Scott: Country Cousin Is Irish Doodle Boy
By Edward L. Blank
Press TV-Radio Writer
| Dave Scott is a nasty
In the midst of the holiday season he can conjure up memories of bygone eras and make you wish today were a random yesterday from 10 to 15 years ago.
He does it without meaning to, for he's quick to offer reasons why today is at least as enjoyable.
It's just his way of looking back with affection that's affecting.
Known to district listeners for three decades as "Your Country Cousin", "Dirty Old Man", "Sweet Old Shanty Irishman", and "The Uptown Irish Doodle Boy", Dave is heard from 2 to 6 p.m. Monday through Saturday on WEEP-Radio.
Born 45 years ago - give or take a few - in Brookline, he has lived in South Hills all his life except for about a year when he moved to Cleveland.
South of the City Line
Formerly a resident of Dormont, Mt. Lebanon, Scott Twp, and Upper St Clair, his present home is in Bethel Park.
Dave is a graduate of Mt. Lebanon High School who studied for two years at Clarion State Teachers College. He was an active athlete and letter man in football.
After leaving school, he took a variety of jobs, among them selling autos and sporting goods and counseling at Morganza.
His first job in radio came in 1942 when he was hired by WHJB, Greensburg.
"I broke in there on Sundays from sunup to sundown at the magnificent total of $5 per day," he said. "After three Sundays I felt I had enough experience and asked for a raise, which I didn't get."

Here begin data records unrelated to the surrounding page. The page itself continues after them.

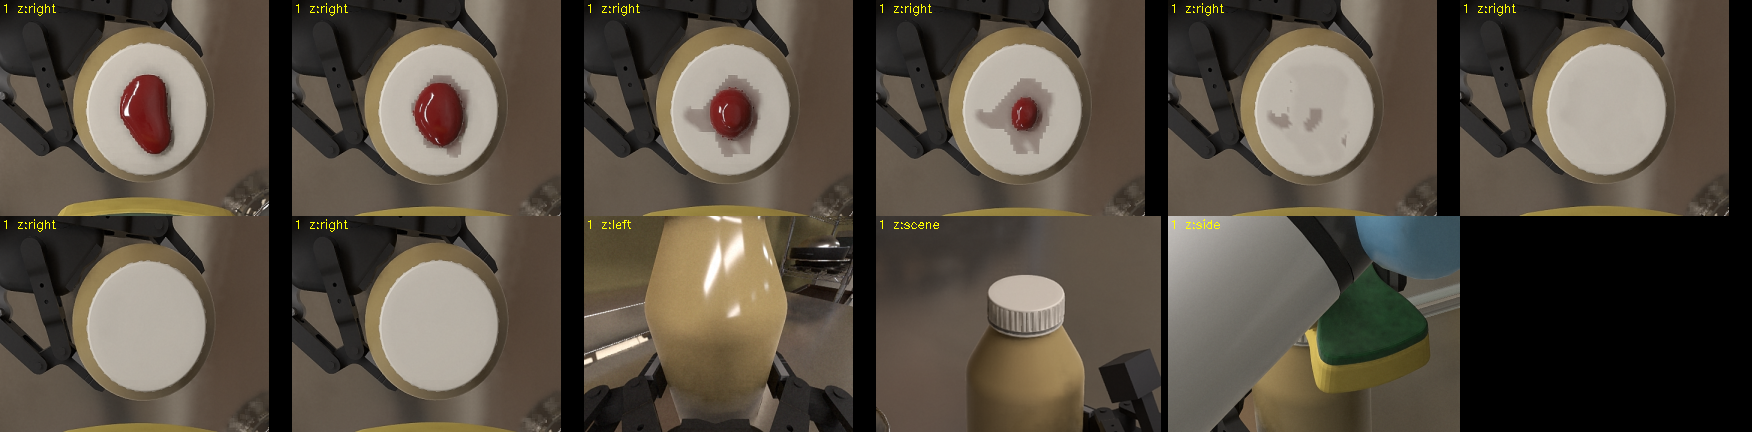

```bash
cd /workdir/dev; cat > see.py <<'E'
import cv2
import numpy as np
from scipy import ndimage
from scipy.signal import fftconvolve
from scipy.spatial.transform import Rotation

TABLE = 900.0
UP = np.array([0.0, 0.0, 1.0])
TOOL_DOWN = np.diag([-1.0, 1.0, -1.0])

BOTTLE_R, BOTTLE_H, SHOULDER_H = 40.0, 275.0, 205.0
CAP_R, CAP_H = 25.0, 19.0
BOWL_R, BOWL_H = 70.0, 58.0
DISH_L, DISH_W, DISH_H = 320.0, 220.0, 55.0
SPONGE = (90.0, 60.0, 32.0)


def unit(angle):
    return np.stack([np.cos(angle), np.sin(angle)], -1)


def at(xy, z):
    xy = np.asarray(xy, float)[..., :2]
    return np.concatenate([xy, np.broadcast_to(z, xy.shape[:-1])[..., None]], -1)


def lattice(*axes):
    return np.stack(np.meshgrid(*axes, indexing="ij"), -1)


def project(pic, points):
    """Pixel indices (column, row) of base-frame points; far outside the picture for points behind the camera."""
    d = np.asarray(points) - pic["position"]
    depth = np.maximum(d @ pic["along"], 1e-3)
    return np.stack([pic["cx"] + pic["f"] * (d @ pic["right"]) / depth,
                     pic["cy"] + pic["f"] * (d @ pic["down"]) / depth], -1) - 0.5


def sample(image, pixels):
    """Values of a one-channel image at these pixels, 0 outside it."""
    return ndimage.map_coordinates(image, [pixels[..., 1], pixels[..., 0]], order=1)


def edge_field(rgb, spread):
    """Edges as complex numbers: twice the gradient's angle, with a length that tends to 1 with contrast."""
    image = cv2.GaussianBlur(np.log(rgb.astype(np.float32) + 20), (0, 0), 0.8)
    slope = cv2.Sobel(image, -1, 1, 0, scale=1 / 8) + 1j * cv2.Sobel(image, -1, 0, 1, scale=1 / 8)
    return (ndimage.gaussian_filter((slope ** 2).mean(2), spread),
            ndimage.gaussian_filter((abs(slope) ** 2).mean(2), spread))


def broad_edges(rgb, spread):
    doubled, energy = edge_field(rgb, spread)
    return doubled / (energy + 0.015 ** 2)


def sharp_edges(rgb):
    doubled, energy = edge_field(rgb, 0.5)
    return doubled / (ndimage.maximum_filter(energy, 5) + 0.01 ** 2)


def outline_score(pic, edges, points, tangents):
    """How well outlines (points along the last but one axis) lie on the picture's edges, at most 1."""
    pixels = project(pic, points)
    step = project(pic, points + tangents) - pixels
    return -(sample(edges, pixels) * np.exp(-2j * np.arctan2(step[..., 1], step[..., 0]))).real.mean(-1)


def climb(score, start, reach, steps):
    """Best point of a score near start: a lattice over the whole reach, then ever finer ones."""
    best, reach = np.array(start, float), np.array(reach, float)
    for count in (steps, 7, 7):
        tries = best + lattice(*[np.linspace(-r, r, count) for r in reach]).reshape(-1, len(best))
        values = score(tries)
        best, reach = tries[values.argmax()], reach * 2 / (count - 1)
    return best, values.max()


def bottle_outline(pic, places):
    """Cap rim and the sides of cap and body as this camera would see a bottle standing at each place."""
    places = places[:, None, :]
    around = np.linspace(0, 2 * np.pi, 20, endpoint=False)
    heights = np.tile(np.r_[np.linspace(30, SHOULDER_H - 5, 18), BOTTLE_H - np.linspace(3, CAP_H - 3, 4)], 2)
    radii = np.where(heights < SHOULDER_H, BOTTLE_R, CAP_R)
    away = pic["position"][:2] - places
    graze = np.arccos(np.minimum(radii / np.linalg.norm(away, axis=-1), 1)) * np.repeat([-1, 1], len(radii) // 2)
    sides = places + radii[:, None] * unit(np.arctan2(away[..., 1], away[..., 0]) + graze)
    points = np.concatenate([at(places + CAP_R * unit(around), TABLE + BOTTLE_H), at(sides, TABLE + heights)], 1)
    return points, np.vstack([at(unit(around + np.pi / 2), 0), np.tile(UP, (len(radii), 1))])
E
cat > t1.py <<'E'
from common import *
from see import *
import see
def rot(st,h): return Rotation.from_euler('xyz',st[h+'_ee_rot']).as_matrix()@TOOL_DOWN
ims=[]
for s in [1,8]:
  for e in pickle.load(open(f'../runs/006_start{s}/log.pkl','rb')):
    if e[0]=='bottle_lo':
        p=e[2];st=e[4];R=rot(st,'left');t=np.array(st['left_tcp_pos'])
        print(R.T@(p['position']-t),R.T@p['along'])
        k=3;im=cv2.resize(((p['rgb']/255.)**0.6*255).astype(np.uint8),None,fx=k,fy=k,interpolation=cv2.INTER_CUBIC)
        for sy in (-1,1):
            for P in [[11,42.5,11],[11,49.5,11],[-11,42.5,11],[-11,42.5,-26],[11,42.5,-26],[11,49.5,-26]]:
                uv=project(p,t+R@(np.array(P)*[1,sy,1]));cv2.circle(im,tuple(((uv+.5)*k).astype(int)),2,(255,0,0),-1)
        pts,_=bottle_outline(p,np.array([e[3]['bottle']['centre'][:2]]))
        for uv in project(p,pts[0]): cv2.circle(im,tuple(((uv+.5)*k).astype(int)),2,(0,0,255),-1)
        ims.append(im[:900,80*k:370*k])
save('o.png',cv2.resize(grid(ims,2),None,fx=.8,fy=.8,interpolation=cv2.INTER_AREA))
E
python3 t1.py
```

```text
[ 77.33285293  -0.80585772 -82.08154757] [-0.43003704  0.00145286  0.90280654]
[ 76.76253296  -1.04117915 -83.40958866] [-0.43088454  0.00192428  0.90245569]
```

Dave and the station parted company.
| He was hired by KQV's
program director, Jim Hughes, shortly thereafter and began a 26-year tenure
at that station.
During his first 16 years there he was associated with nearly every type of radio program: Soap operas, talk shows, man-on-the-street interviews, sports (football, mostly), trading post shows with Jane Gibson and movie star interviews.
He even interviewed a lion tamer from inside a cage at the Police Circus.
Of course he played music, too.
"In those days we had no disc jockeys as such," he said. "We had radio announcers who played music. We (KQV) had Al Noble who played rock 'n' roll Saturday afternoons. I learned a lot from Al."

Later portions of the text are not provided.